FORT COLLINS, Colo. (Reuters) - Despite heavier-than-expected ending stocks for U.S. corn and especially soybeans, speculators in the most recent week were buyers of Chicago corn and moderate sellers of soybeans. That was partially supported by bullish sentiment in other markets including wheat, soybean oil and energy.

A wheat field is seen at Langley farm, during a good harvest season due to a cool spring, in Shelbyville, Kentucky, U.S. June 29, 2021. REUTERS/Amira Karaoud/File Photo

Money managers in the week ended Oct. 5 added nearly 6,000 CBOT corn futures and options contracts to their net long position, which reached 250,596 contracts. That is according to data published Friday afternoon by the U.S. Commodity Futures Trading Commission.

That week included the U.S. Department of Agriculture’s quarterly grain stocks report, which showed Sept. 1 corn inventory a bit larger than analysts thought. Just prior to that data, funds had staged their largest corn buying week since December, possibly bracing for bullish figures.

Most-active corn futures rose 0.9% through Oct. 5, but they drifted more than 1% lower in the last three sessions. Friday’s settle of $5.30-1/2 per bushel is 6.6% above the recent low set Sept. 10.

Traders are awaiting USDA’s next outlook on the U.S. corn and soybean harvest, due Tuesday at noon EDT (1600 GMT). The market sees corn yield a hair lower than last month’s forecast.

SOYBEANS AND PRODUCTS

U.S. soybean yield is expected to rise from the prior number given strong reports in many states so far. The Sept. 1 U.S. soybean supply was much larger than expected, topping all trade estimates and setting up for a boost in ending stock projections for the current marketing year.

Most-active soybeans slid 2.1% in the week ended Oct. 5, reaching the lowest point since December 2020. Money managers in that period reduced their net long in CBOT soybean futures and options to 49,453 contracts, a cut of just under 10,000 contracts.
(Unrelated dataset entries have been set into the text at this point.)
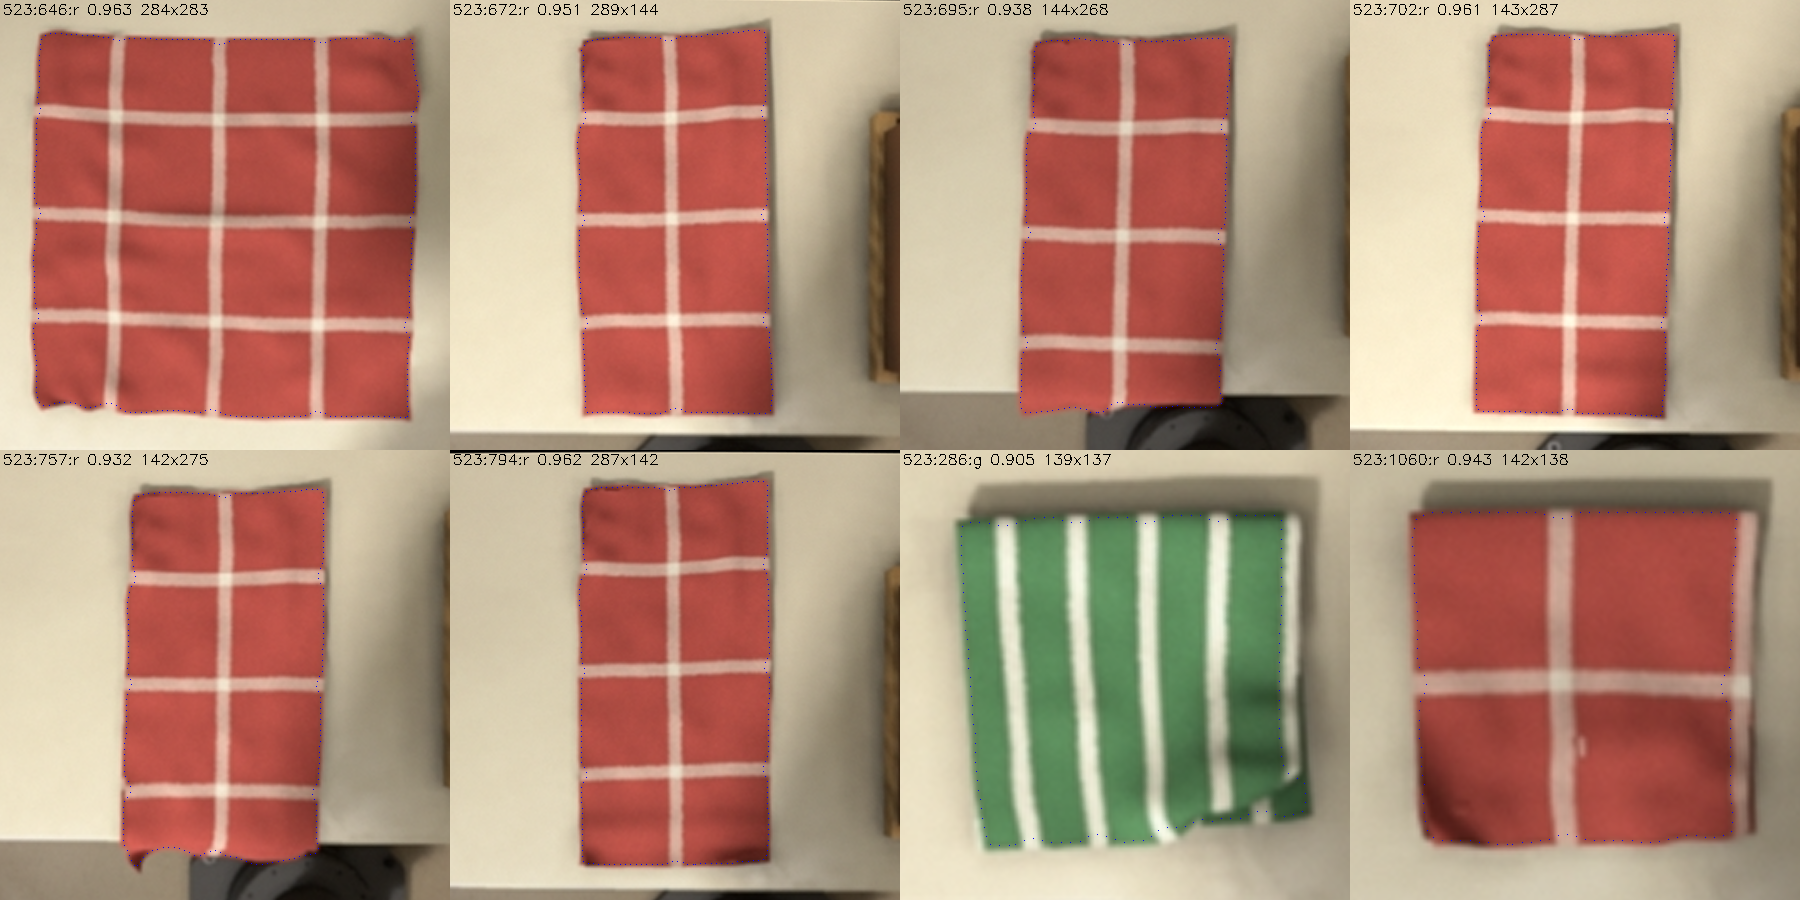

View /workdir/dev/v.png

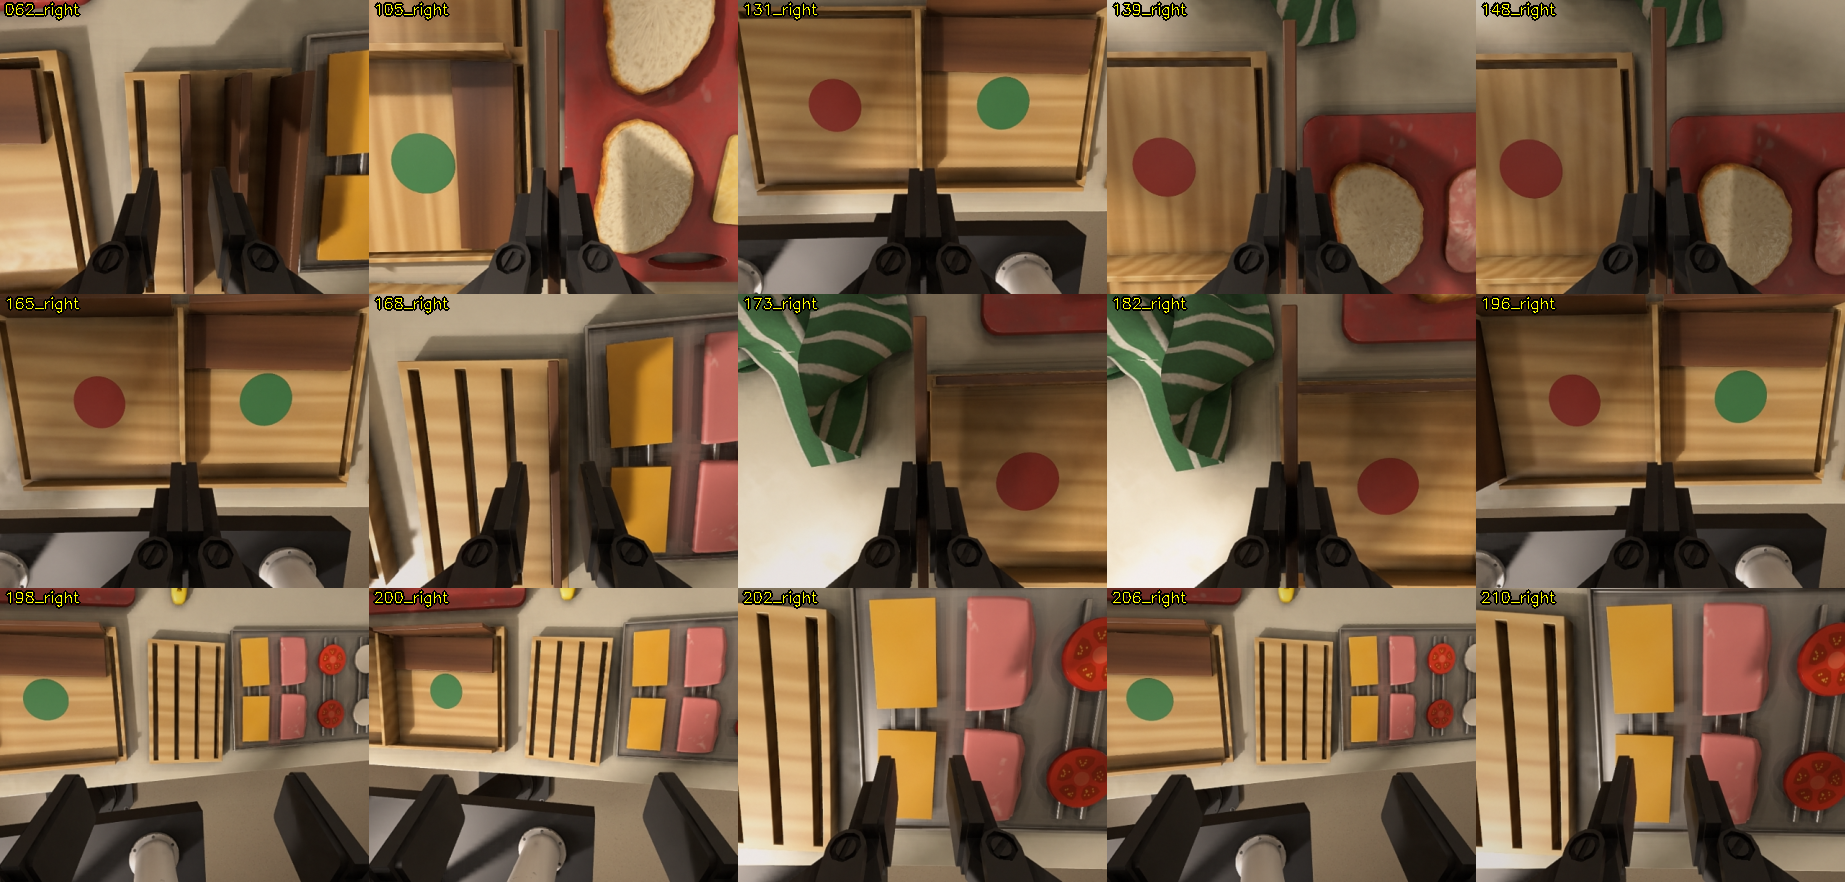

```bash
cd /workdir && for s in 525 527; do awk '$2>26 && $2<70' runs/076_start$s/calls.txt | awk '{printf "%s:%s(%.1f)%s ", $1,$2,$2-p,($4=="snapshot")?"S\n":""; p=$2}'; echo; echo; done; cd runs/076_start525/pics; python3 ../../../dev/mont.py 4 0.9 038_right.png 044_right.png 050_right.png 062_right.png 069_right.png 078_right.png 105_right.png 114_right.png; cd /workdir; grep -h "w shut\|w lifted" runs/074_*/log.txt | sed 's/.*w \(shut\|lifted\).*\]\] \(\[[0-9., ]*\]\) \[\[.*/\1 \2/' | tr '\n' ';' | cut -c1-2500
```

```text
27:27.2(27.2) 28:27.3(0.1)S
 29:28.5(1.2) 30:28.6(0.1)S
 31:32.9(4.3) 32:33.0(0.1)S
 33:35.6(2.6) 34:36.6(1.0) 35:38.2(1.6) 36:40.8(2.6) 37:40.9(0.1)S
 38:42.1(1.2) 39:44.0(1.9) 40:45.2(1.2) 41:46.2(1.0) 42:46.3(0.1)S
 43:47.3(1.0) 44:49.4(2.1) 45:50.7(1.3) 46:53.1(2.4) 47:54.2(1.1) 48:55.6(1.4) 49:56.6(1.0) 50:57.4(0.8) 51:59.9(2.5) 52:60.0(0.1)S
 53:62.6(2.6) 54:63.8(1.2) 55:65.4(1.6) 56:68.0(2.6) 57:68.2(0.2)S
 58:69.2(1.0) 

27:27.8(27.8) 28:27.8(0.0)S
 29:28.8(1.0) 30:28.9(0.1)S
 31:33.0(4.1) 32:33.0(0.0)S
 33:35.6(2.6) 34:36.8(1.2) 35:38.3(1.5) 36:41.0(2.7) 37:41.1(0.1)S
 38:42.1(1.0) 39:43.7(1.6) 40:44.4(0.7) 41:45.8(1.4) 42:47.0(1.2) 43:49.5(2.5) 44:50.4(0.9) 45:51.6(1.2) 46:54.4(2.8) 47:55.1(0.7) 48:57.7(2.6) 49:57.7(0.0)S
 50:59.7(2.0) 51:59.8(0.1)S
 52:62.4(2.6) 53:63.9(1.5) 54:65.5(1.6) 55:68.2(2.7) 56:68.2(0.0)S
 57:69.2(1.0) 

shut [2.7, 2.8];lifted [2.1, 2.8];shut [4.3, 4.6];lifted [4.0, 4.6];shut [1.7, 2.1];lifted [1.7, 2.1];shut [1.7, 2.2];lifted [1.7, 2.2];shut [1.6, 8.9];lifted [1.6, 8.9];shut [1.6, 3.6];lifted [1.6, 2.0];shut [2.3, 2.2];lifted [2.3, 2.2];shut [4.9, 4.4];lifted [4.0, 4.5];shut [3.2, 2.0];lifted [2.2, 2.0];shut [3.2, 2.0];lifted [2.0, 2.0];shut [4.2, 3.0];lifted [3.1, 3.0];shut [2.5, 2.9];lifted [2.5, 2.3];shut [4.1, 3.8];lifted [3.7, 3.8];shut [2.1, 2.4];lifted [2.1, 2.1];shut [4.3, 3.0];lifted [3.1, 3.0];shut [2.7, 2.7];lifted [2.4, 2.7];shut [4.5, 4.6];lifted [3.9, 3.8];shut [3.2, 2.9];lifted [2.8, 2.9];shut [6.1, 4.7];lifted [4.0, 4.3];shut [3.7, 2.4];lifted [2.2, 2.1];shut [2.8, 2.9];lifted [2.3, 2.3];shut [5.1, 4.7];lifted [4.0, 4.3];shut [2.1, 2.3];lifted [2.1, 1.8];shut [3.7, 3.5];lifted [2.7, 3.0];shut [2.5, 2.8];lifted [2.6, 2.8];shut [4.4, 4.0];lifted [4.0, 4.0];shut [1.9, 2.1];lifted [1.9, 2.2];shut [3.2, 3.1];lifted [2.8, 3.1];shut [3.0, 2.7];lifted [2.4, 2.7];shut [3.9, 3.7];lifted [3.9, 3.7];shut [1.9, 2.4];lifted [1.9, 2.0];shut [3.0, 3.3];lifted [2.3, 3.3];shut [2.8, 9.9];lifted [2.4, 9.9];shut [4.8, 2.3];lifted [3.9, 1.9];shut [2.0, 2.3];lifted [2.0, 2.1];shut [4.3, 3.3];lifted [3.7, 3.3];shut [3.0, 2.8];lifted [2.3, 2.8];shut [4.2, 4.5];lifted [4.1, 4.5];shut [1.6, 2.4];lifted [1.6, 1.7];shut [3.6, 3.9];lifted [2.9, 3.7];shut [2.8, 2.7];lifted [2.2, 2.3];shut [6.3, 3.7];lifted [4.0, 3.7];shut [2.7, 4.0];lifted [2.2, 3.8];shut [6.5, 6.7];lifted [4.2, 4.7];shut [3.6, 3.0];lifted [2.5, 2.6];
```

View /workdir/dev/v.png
Funds had also bought beans before quarterly stocks, though to a lesser degree than in corn.

Soy futures dropped fractionally between Wednesday and Friday, though investors may not be ready to dump the oilseed yet due to strength in soybean oil futures, which on Friday hit the highest level since Aug. 17.

U.S. crude oil and gasoline futures on Friday both closed at their highest levels since October 2014 amid the global energy squeeze. Malaysian palm oil futures on Friday set an all-time high.

Soybean oil futures are well off June’s record, though the most-active soybean meal contract on Friday hit its lowest point since September 2020 at $318 per short ton. Meal futures ended last week about 32% off the year’s high set in January.

Strong oil and weak meal have caused a surge in CBOT oilshare, which measures soyoil’s share of value in the soy products. Money managers have been bullish the oilshare since early in 2020, though that optimism surged past 100,000 contracts in the latest week.

Through Oct. 5, money managers boosted their net short in CBOT soybean meal futures and options to 32,064 contracts from 14,964 in the previous week. During the same period, their net long in soybean oil jumped to 75,178 contracts from 47,490 a week earlier, funds’ strongest buying week in more than two years.

WHEAT

Wheat has recently supported grain futures as Sept. 1 U.S. stocks were smaller than predicted and supplies in top exporter Russia have come up short. Most-active CBOT wheat jumped 5.4% in the week ended Oct. 5, reaching the highest price since mid-August and the highest for the time of year since 2012.

Money managers during that week flipped to a net long position of 5,212 CBOT wheat futures and options contracts from a net short of 9,815 a week earlier. That was mostly on the addition of longs.

They also increased their Kansas City wheat net long by nearly 4,000 to 49,946 contracts, their most bullish stance in seven months. Funds added 549 contracts to their Minneapolis wheat net long, which reached 15,337 futures and options contracts as of Oct. 5.

The opinions expressed here are those of the author, a market analyst for Reuters.